Bond Yields Rise as Investors Monitor U.S. Retail Sales Data

Bond yields experienced an early rise on Tuesday as investors kept a close eye on U.S. retail sales data. Additionally, the easing of geopolitical tensions fueled a decrease in demand for haven assets.

Key Developments

  • The yield on the 2-year Treasury (BX:TMUBMUSD02Y) increased by less than 1 basis point to reach 5.114%. It’s important to note that yields and prices move in opposite directions.
  • The yield on the 10-year Treasury (BX:TMUBMUSD10Y) saw a rise of 4 basis points, reaching 4.752%.
  • Similarly, the yield on the 30-year Treasury (BX:TMUBMUSD30Y) climbed by 5.1 basis points to 4.904%.

Market Drivers

The hope that U.S. President Joe Biden’s visit to the Middle East may contribute to preventing the Israel/Hamas conflict from escalating into a larger regional crisis has played a role in reducing demand for perceived safe investments like U.S. Treasuries.

Meanwhile, investors are eagerly waiting for updates on the state of the U.S. consumer, which will be revealed with the publication of the September retail sales report at 8:30 a.m.

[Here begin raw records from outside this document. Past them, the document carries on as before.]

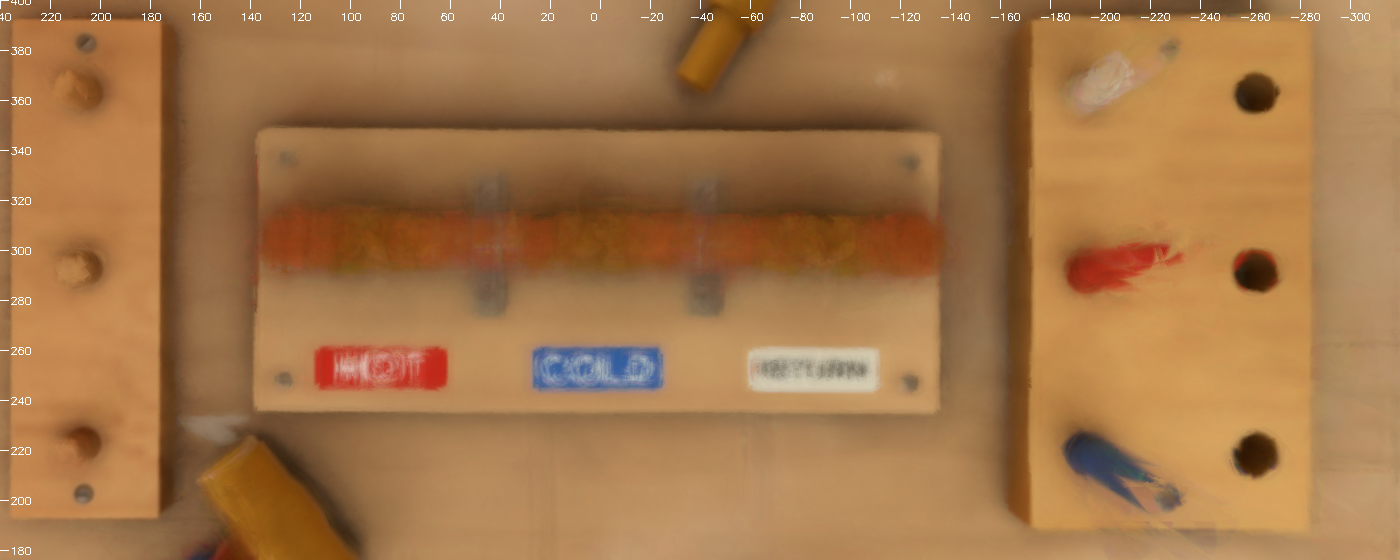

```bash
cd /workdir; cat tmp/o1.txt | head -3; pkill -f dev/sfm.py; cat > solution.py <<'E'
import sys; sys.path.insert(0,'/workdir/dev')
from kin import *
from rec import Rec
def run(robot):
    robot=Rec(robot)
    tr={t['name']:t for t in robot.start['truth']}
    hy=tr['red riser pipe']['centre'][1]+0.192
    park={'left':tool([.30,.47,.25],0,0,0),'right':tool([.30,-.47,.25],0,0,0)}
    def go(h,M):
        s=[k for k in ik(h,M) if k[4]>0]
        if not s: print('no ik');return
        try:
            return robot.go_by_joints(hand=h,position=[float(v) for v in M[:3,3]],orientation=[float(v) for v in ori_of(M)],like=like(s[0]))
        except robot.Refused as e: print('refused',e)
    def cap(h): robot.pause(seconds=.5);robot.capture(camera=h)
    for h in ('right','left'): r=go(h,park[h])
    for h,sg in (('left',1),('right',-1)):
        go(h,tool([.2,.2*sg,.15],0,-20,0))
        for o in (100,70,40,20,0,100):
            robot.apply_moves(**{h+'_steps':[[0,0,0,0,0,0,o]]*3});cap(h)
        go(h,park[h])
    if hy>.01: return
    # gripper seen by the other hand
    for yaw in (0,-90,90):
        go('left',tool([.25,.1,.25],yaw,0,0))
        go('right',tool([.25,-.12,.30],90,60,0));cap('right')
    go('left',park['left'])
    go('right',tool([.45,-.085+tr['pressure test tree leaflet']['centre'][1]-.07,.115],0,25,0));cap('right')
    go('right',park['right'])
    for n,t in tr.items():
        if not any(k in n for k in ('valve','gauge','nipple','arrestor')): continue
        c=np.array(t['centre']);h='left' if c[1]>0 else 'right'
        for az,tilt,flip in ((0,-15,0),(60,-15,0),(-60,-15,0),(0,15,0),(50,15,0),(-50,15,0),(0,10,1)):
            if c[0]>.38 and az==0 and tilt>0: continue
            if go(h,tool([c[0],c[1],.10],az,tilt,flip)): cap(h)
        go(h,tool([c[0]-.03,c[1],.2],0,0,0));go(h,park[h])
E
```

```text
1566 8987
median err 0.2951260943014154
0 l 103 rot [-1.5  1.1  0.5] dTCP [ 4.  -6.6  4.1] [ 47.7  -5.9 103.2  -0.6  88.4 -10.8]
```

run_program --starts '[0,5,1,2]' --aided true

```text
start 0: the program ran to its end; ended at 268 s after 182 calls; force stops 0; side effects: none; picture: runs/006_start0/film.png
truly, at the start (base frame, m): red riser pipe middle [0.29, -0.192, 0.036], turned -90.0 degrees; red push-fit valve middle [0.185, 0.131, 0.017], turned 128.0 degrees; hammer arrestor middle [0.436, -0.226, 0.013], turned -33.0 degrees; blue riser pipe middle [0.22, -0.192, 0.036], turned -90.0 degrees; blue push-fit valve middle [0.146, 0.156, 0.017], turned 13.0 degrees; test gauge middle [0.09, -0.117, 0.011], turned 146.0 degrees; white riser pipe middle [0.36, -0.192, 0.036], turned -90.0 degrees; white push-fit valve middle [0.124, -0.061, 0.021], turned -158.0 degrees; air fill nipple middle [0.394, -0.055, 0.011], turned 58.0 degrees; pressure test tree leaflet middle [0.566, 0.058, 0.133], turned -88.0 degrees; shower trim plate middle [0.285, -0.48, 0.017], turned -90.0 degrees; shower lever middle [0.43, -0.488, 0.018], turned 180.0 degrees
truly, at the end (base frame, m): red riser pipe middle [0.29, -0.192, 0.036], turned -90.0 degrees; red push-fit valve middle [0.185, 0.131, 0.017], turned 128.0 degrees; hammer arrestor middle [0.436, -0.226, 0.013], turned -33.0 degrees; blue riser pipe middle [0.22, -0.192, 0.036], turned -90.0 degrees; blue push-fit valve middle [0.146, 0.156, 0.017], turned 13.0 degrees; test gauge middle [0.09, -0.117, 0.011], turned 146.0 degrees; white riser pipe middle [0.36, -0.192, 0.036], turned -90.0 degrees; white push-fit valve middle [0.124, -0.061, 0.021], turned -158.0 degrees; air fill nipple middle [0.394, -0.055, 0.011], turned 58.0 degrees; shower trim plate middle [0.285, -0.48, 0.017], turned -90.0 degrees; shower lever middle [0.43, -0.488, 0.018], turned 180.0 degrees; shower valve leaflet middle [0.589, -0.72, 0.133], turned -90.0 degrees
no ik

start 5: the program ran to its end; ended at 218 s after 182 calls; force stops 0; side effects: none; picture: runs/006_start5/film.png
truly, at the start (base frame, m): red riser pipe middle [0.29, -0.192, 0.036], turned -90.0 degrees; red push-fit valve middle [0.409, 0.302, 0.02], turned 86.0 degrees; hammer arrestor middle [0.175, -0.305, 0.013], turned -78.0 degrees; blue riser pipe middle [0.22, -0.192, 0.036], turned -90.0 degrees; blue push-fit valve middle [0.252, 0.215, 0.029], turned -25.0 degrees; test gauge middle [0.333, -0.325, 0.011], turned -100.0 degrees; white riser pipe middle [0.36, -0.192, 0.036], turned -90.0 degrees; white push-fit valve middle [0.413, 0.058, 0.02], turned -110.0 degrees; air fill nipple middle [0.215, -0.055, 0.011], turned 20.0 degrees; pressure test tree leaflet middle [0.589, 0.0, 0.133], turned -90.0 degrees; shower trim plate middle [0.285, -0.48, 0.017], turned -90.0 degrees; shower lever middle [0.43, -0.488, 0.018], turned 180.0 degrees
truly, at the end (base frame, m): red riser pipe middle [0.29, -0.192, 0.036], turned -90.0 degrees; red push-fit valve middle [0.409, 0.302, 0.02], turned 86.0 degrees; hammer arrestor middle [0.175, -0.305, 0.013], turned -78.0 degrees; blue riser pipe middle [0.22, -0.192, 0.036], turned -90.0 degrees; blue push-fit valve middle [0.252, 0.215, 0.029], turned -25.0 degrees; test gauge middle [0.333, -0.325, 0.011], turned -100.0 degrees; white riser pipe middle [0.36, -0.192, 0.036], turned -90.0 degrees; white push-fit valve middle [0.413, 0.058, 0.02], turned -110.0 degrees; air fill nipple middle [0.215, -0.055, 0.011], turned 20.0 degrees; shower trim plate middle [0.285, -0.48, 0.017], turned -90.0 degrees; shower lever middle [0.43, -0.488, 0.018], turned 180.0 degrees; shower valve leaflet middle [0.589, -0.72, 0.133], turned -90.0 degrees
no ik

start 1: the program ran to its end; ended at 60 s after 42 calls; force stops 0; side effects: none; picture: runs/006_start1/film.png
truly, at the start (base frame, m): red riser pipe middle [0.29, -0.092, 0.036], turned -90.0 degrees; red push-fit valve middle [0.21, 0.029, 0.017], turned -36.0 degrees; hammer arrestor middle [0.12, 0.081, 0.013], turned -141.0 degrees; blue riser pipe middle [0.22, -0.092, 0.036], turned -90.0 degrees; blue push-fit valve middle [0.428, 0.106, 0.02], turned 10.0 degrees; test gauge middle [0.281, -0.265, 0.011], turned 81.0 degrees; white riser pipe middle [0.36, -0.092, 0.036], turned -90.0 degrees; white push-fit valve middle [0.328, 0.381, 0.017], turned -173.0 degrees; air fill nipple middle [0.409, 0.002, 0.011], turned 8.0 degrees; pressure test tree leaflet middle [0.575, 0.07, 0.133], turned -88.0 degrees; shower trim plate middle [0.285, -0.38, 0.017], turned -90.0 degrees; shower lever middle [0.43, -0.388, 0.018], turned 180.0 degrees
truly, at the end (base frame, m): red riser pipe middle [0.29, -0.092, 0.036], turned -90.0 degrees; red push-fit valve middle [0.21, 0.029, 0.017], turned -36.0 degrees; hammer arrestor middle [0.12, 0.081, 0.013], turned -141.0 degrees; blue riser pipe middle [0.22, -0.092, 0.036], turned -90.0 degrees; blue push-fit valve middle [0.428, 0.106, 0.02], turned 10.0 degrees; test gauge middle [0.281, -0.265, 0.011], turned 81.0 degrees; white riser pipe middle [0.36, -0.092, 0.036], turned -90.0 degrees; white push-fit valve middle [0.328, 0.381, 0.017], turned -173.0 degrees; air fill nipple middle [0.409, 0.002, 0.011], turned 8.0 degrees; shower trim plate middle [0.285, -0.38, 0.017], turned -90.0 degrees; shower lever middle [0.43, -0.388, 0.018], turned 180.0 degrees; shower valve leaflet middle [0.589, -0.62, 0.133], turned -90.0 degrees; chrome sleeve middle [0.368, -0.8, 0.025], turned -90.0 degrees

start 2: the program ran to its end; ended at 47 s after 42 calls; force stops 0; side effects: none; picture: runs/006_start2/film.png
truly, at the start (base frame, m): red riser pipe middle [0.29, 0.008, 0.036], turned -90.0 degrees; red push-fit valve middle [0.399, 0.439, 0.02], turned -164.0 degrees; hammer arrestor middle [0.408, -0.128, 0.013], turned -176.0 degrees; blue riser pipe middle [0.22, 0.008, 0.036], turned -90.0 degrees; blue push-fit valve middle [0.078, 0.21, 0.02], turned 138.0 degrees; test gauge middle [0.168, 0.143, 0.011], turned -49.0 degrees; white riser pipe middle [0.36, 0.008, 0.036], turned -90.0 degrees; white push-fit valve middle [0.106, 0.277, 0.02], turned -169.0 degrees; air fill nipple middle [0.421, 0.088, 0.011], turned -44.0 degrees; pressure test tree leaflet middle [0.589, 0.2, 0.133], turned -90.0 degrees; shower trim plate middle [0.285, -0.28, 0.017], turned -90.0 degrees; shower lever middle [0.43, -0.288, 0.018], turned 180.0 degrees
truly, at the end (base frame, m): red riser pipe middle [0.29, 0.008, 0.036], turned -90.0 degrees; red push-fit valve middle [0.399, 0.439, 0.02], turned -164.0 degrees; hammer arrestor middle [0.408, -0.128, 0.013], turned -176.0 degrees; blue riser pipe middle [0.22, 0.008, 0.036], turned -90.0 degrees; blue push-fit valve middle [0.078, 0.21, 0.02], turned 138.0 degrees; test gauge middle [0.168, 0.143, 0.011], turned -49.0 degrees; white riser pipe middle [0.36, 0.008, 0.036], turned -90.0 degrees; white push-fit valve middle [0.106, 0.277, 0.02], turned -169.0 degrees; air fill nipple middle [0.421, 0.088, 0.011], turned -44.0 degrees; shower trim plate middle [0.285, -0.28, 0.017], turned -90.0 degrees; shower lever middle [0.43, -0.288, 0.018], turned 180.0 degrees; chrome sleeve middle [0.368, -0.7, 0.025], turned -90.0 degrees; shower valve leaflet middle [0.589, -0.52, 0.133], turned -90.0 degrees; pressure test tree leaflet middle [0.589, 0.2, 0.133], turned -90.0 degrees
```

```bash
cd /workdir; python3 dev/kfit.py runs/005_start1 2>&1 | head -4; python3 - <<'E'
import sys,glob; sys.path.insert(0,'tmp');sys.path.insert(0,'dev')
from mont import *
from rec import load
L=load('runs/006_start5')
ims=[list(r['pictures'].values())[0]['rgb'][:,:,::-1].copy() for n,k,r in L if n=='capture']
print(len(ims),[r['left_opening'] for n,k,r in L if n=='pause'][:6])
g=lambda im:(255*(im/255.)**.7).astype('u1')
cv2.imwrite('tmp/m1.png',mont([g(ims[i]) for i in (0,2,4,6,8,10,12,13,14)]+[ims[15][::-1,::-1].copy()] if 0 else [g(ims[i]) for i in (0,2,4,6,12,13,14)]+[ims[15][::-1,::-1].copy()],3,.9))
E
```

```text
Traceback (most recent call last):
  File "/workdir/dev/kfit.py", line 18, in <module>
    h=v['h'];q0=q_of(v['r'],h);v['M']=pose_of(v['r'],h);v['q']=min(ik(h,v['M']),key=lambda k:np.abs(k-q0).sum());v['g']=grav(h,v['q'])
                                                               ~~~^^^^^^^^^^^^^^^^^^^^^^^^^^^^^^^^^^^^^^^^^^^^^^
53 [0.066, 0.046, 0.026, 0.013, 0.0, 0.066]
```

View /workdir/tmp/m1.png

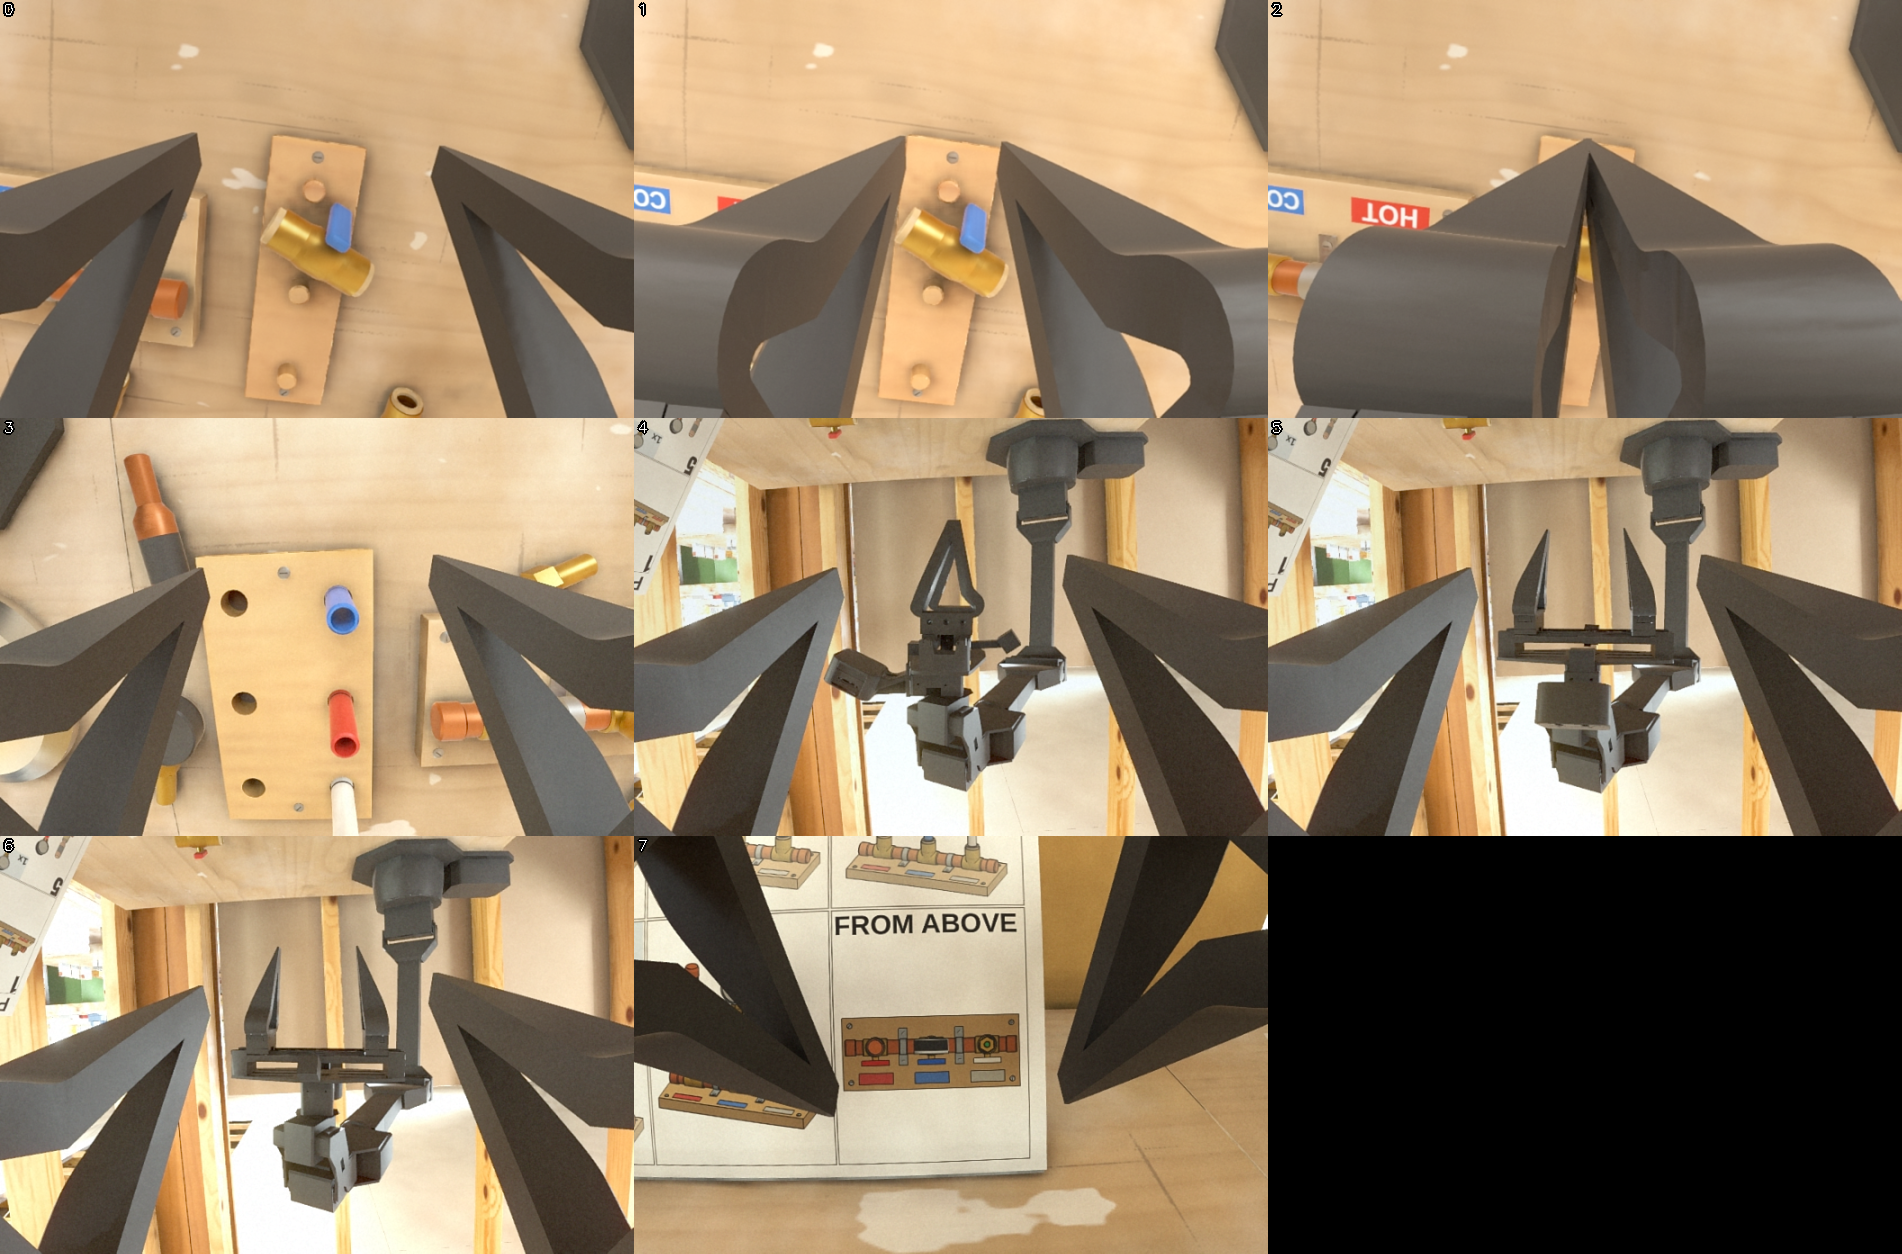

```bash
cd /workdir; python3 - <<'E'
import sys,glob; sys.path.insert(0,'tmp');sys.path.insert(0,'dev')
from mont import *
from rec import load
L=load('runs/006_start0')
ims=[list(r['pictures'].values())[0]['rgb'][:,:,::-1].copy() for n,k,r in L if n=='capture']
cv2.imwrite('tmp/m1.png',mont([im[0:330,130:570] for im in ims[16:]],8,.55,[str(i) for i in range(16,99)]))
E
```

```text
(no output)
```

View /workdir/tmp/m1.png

Eastern Time. Since household spending accounts for approximately 70% of the U.S. economy, the data will likely influence the Federal Reserve’s decision-making regarding monetary policy.

Key speeches from Federal Reserve officials are also scheduled throughout the day. John Williams, the president of the New York Fed, is set to speak at the Economic Club of NY at 8 a.m., followed by Richmond Fed President Tom Barkin offering his insights on the economic outlook at 10:45 a.m.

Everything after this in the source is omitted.